Растворимый кофе — жуткая дрянь, если, конечно, речь не идет о той баночке, которая из детства. На которой было написано стилизованной арабской вязью instant coffee. И слово «инстант» все переводили исключительно как «растворимый» — английский тогда мало кто знал. Когда мой брат по-английски начинал считать до десяти, мы с сестрой просто лопались от зависти. А еще эта вот «р» их. Ооо, мечта…
Заветная желто-коричневая банка стоит в комоде на даче. Из нее насыпают по ложечке — кофе для дедушки, кофе для бабушки, для родни, которая постоянно приезжает в гости. И просто так к ней вроде бы подобраться можно, но запреты взрослых… Мне, например, кофе разрешалось только нюхать, пить его лет до четырнадцати было «рано». Плюс дефицит. Плюс родители.

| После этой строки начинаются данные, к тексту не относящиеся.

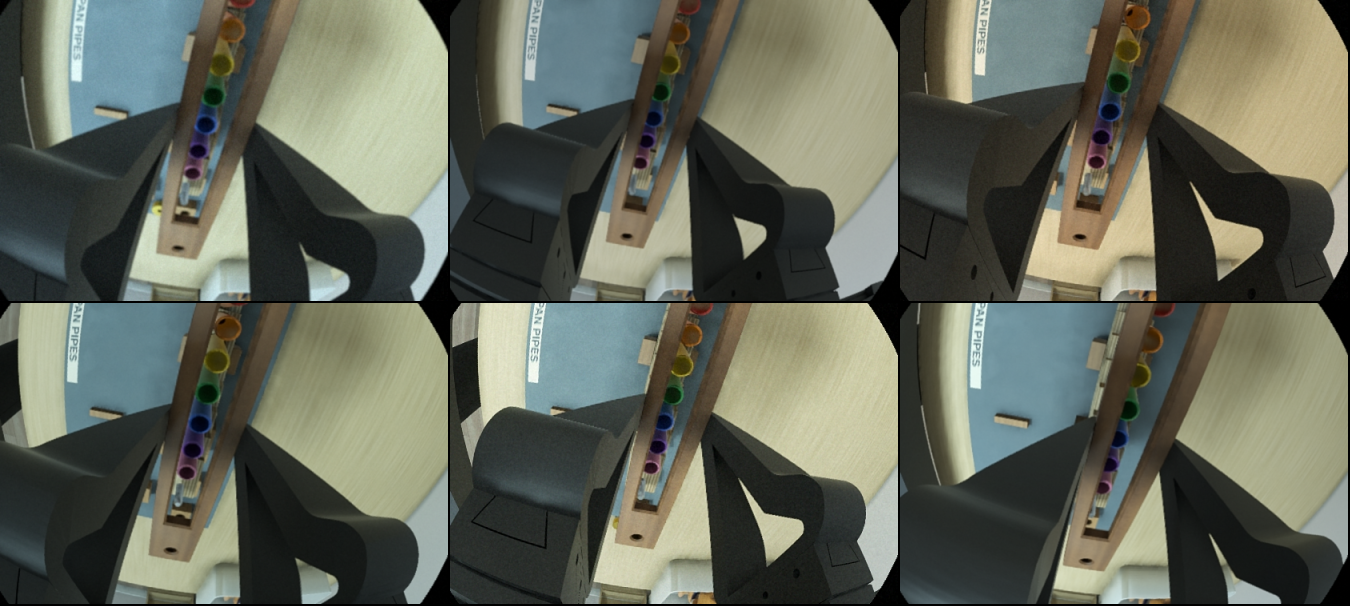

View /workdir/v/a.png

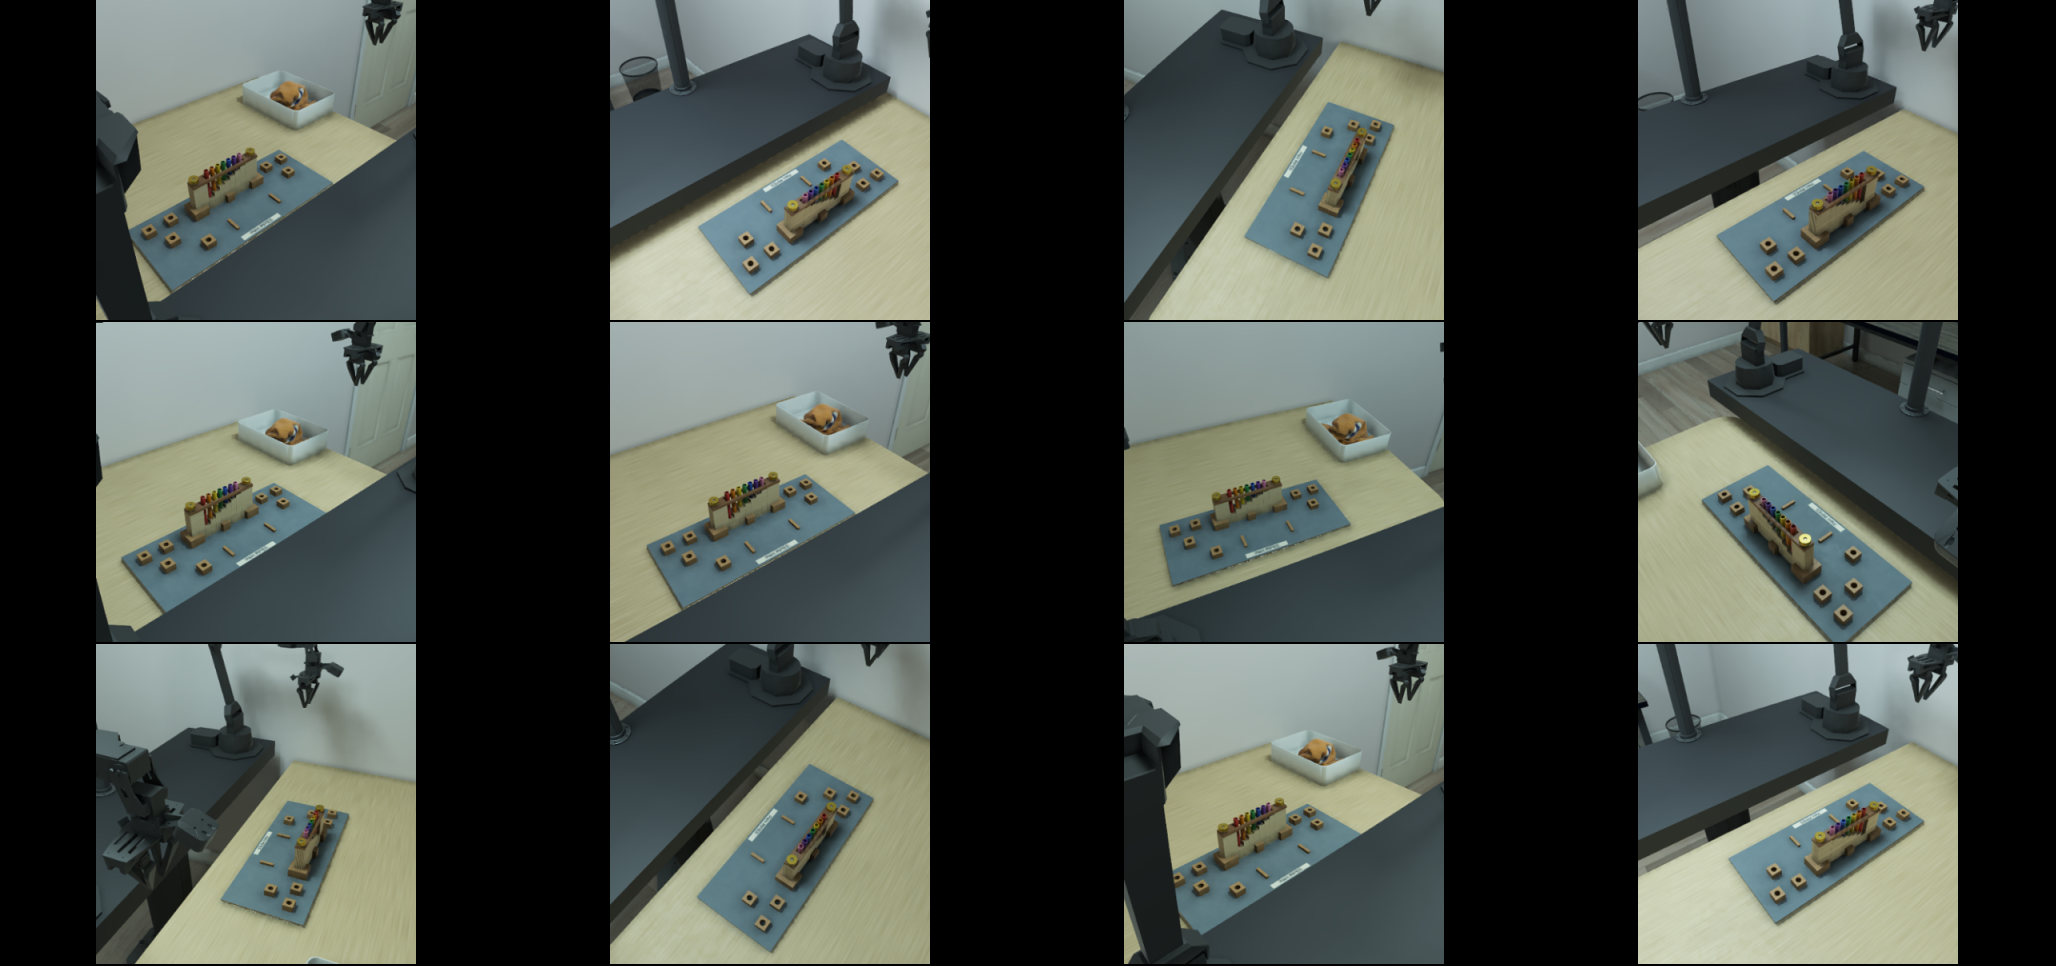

…мы с сестрой проводим очередное лето на даче: слюнявим стащенные из «Москвича» дедушкины сигареты, втихаря обдираем клубнику с грядок и считаем, сколько яблок завязалось на яблонях — с прицелом на будущее. В этот день сидели, полоскали ноги в ручье, и тут вдруг сестра внезапно так:
— Ин, а ты пенку от кофе любишь?
— Я? Я ни разу не пробовала!
Сестра смотрит на меня как на безнадежно отсталого человека и командует — пойдем. Согнувшись в три погибели, рысим до веранды, на которой комод. В котором конфеты. Наши вещи. И кофе! Ирка достает из комода жестяную банку:
— Ты точно ни разу не пробовала кофе???
— Ну, пробовала, — я честная. — Глоточек. Но больше мне не дают. Рано.
— Хочешь?
— Больная что ли? КОНЕЧНО!!!
(От запаха кофе я схожу с ума, сколько себя помню. По выходным папа насыпал в кофемолку зерна арабики (тоже из серии «достали»!) и через полминуты по кухне несся волшебный аромат. Дальше джезва, вода, плита — главное уследить, чтобы кофе не сбежал — есть у него в характере это мерзкое свойство. Все. Остальное мне недоступно — кофе детям нельзя, хоть ты тресни).
Сестра сначала тащит из холодильника треугольную упаковку сливок, затем привычным движением хватает банку и ложку, -потому что просто так эту жестянку открыть было нереально. Поддевает края и пыхтит:
— Инка, ты только смотри, чтобы бабушки не было, убьет!
Я, как заправский партизан, из-под занавески оглядываю участок. Бабушка где-то в парнике укрощает огурцы, дедушка спит — горизонт чист.
Наконец банка открыта, там полным-полно ароматного порошка. Опытная (на полтора года старше меня) сестрица раздает инструктаж:
— Бери чашку. Сначала насыпаешь ложку кофе, потом ложку сахара, а потом ложку сливок и растираешь это все сильно-сильно, пока белым не станет. Это и будет пенка, — ложка мелькает в чашке со скоростью метеора и я тут же включаюсь в работу. Через тридцать секунд у нас вкуснющая сладкая кофейно-сливочная смесь, от которой невозможно оторваться. Только ее очень мало. Мы ее проглатываем за полсекунды.
— Давай еще?
— Бабушка убьет! — У бабушки пятеро детей, прорва шальных внуков, поэтому понятие «убьет» вовсе не метафора. А достать этот индийский кофе вообще задача для героев. Но тяга к запретному плоду сильнее страха казни. — Хорошо. Еще по ложечке.
Мы перетираем очередную порцию, уминаем ее, облизываемся и понимаем, что там где две, там и три. И еще. И снова. Не остановиться. Лопаем, не отрывая взглядов от занавески — чтоб слинять при первых признаках воздушной тревоги.
— Еще?
— Давай. По последней, — сестра решительно закрывает банку и прячет ее в комод, чтобы бабушка ничего не заподозрила.
Следы преступления уничтожены: чашки вымыты, ложки на месте, банка в комоде. Сливки в холодильнике. И, конечно, немножко мы оставили — мы ж не звери какие. Не эгоистки!!! Оставили, сколько смогли. На донышке. Чтоб жестянку прикрыть.